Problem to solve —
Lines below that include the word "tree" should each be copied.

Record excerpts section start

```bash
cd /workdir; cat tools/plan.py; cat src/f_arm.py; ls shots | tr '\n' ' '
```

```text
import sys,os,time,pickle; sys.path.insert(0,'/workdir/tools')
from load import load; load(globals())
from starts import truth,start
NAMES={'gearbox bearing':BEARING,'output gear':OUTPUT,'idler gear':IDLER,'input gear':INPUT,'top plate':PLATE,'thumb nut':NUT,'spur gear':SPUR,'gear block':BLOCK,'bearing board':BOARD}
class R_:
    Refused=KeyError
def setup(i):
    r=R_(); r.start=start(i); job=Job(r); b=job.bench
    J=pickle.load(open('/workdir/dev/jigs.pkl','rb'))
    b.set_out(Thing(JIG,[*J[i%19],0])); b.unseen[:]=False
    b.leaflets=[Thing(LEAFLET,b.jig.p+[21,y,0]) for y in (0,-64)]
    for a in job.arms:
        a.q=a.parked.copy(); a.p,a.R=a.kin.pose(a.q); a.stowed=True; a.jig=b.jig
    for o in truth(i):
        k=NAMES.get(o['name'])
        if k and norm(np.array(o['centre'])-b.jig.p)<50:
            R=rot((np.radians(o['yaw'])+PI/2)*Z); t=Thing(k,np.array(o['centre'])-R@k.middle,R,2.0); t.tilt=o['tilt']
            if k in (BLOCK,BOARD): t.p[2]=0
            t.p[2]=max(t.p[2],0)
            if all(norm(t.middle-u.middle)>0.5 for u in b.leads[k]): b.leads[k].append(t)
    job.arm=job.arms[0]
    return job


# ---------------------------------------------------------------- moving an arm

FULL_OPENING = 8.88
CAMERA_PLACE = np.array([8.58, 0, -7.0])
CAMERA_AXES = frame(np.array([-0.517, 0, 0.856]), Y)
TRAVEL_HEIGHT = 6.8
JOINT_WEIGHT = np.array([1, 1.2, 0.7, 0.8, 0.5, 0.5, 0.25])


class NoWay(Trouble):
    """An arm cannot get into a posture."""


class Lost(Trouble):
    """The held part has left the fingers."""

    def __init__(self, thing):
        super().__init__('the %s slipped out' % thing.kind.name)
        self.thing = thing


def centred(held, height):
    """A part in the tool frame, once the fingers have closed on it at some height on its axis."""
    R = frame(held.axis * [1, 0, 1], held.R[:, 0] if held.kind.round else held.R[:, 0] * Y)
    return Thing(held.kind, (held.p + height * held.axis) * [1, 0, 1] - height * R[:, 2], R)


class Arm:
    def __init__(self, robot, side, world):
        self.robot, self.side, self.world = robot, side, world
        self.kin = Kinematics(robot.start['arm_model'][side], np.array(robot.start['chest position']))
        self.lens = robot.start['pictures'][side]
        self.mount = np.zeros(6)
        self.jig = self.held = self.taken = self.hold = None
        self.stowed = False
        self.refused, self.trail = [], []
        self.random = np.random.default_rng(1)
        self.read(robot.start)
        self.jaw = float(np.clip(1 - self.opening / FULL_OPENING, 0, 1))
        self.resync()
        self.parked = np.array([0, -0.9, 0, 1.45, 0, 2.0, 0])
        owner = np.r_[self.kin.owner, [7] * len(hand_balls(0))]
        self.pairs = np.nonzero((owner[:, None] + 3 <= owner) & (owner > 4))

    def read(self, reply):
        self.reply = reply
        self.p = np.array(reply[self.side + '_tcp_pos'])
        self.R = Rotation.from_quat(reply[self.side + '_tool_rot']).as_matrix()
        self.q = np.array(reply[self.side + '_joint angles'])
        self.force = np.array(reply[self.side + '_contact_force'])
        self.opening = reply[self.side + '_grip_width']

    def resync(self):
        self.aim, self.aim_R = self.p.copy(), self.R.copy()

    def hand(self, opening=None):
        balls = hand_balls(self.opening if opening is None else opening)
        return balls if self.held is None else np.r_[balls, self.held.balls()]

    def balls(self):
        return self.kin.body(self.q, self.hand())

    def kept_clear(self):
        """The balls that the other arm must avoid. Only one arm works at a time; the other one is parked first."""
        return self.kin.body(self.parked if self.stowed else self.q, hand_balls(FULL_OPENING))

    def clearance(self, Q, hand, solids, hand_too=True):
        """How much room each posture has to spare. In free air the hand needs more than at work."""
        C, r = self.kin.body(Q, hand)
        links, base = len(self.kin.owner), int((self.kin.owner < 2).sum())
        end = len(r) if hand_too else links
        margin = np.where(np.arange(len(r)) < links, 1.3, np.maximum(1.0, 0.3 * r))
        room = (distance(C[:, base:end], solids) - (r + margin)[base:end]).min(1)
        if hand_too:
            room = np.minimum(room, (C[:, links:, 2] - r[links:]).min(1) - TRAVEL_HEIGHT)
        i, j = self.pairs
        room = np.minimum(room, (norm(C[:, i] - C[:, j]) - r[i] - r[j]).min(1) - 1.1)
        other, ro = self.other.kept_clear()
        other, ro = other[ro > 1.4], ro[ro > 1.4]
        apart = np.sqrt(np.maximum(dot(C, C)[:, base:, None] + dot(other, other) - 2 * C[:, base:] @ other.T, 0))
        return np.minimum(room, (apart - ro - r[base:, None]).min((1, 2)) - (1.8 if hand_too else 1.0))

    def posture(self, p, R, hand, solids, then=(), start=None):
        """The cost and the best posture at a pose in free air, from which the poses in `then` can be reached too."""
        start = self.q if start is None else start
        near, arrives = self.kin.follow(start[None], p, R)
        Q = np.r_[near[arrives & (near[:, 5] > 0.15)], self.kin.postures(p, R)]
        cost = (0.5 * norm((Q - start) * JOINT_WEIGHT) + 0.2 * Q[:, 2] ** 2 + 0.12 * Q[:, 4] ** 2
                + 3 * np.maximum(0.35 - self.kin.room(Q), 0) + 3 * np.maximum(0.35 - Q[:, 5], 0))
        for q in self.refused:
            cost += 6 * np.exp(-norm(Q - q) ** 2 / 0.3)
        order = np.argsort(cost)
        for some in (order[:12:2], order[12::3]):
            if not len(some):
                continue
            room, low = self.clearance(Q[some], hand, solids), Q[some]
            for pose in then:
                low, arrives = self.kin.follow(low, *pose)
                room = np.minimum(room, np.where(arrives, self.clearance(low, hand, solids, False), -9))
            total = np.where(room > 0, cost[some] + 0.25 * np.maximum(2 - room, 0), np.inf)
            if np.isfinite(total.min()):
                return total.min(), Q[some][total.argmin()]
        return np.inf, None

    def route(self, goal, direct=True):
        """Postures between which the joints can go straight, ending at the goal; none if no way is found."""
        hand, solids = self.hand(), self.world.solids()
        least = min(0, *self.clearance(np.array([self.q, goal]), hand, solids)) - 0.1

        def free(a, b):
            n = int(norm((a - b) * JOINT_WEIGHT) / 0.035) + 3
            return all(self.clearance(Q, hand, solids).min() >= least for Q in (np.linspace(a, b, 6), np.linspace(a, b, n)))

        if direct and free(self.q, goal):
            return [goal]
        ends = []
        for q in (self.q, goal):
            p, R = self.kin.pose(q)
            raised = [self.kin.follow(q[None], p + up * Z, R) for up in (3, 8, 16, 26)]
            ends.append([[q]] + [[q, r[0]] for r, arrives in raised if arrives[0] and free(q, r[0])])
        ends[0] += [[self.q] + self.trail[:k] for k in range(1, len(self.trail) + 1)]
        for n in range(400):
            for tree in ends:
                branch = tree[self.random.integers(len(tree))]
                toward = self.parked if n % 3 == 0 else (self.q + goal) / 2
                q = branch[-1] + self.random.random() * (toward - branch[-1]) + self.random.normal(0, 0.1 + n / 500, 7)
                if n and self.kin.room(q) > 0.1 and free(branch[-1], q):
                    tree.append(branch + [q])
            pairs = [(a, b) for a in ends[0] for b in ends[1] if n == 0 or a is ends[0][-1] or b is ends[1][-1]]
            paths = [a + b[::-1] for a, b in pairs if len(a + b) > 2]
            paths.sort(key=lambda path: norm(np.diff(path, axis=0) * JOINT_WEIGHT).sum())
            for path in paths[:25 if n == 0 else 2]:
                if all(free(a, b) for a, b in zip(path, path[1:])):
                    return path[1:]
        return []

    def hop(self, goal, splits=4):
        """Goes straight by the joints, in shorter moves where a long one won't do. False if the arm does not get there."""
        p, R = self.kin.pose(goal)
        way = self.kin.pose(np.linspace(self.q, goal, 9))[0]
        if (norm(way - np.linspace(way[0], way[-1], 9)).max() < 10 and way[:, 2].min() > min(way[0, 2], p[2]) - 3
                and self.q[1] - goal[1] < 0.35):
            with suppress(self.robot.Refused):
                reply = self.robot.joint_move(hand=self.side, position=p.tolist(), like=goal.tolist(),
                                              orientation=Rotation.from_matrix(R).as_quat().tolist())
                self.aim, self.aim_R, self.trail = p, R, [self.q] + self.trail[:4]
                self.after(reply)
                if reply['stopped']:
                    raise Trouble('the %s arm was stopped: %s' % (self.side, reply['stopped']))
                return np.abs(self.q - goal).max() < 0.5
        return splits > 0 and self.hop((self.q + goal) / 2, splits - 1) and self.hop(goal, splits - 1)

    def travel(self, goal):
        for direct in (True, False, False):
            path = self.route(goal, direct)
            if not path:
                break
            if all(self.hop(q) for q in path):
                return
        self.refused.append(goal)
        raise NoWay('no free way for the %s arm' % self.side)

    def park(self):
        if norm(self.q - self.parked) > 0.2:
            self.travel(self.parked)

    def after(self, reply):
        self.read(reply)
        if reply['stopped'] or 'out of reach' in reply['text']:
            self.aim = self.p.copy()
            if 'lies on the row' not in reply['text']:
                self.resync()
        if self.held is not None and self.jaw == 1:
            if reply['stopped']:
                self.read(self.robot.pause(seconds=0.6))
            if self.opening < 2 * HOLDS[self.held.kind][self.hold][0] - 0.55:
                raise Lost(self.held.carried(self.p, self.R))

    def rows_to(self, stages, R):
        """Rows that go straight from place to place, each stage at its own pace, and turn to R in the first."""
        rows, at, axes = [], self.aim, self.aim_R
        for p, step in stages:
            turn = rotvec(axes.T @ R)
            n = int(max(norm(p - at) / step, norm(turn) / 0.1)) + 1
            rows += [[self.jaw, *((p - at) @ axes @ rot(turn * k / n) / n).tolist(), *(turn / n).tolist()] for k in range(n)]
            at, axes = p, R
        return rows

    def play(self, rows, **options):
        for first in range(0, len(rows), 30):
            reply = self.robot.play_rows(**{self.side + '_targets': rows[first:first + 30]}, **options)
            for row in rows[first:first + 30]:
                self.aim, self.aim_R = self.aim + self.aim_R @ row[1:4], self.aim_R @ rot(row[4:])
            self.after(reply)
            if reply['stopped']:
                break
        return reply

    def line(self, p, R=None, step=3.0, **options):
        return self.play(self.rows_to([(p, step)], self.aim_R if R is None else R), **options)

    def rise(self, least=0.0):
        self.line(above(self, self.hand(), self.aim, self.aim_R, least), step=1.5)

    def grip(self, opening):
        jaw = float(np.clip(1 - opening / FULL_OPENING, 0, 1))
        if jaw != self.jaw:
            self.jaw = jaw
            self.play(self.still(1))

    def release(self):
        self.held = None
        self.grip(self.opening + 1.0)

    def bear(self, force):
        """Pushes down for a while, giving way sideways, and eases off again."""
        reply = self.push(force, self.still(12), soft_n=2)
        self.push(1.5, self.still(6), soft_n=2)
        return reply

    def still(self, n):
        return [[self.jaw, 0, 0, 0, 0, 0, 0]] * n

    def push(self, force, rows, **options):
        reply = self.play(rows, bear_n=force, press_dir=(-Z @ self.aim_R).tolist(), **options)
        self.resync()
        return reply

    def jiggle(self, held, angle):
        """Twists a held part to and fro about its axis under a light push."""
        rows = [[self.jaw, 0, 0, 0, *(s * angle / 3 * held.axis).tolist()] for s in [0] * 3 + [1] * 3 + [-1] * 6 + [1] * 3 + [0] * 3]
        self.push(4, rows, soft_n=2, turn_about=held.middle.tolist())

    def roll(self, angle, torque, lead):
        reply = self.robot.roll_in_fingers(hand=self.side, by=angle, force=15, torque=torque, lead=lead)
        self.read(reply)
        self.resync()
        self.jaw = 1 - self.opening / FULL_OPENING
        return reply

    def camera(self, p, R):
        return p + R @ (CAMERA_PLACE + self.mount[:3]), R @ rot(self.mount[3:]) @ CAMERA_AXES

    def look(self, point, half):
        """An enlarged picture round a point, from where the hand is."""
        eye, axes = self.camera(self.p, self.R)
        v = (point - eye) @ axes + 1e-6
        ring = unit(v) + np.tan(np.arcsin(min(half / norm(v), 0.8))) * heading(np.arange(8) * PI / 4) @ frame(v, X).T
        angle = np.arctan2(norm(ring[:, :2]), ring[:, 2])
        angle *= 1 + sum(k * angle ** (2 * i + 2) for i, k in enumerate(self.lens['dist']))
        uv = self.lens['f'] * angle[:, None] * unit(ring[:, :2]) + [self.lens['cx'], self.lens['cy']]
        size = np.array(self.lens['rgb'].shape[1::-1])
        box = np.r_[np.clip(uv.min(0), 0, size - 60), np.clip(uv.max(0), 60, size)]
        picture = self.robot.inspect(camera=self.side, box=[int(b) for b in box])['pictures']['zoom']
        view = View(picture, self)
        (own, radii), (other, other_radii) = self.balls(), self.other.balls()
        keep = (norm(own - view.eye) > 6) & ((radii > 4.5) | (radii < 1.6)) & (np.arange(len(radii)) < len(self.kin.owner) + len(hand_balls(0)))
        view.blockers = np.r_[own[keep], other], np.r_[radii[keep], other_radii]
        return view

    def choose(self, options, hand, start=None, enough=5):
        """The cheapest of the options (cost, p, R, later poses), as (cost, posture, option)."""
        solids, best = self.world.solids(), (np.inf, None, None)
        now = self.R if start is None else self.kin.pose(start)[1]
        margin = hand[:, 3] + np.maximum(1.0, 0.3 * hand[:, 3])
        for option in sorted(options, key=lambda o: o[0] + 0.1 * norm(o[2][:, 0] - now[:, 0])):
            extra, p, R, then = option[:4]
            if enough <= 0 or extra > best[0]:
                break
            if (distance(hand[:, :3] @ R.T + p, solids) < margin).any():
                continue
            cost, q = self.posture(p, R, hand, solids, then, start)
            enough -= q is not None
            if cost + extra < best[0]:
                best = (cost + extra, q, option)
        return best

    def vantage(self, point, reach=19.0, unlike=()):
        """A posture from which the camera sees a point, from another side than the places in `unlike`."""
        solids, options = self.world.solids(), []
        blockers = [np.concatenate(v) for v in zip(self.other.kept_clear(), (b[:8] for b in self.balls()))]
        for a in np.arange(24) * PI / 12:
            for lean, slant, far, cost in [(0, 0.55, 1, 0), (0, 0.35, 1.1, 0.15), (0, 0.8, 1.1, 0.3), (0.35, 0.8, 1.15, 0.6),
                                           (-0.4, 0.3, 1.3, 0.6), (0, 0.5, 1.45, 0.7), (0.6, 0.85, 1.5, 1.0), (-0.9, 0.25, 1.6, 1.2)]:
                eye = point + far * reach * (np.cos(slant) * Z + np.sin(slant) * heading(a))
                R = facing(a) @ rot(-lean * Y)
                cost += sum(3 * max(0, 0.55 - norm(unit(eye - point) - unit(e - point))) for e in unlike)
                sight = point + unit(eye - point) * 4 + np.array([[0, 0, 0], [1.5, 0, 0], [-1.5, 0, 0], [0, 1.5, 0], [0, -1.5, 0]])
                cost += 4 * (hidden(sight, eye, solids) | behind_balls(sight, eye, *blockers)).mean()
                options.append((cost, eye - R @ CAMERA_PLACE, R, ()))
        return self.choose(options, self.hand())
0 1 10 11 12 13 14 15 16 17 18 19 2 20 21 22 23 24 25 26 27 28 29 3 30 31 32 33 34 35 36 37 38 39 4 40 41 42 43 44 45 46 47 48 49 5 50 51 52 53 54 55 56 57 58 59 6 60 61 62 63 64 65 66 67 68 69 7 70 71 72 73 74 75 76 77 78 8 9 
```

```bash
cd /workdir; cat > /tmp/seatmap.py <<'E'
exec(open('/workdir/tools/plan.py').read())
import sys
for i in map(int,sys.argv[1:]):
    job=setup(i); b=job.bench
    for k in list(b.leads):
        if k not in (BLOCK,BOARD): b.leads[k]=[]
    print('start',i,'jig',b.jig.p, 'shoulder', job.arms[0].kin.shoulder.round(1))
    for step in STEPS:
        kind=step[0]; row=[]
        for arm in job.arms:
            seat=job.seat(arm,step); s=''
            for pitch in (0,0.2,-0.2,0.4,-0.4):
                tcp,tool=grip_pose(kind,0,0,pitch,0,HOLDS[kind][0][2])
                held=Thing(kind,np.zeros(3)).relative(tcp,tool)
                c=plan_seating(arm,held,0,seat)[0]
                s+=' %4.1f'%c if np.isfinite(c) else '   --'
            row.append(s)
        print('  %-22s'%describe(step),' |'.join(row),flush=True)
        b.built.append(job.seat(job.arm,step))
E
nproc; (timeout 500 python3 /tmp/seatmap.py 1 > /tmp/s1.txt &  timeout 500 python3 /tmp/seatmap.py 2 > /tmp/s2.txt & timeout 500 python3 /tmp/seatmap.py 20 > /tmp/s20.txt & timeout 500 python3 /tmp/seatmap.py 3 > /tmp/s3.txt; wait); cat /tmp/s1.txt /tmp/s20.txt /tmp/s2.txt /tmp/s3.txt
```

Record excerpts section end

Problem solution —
            for tree in ends:
                branch = tree[self.random.integers(len(tree))]
                    tree.append(branch + [q])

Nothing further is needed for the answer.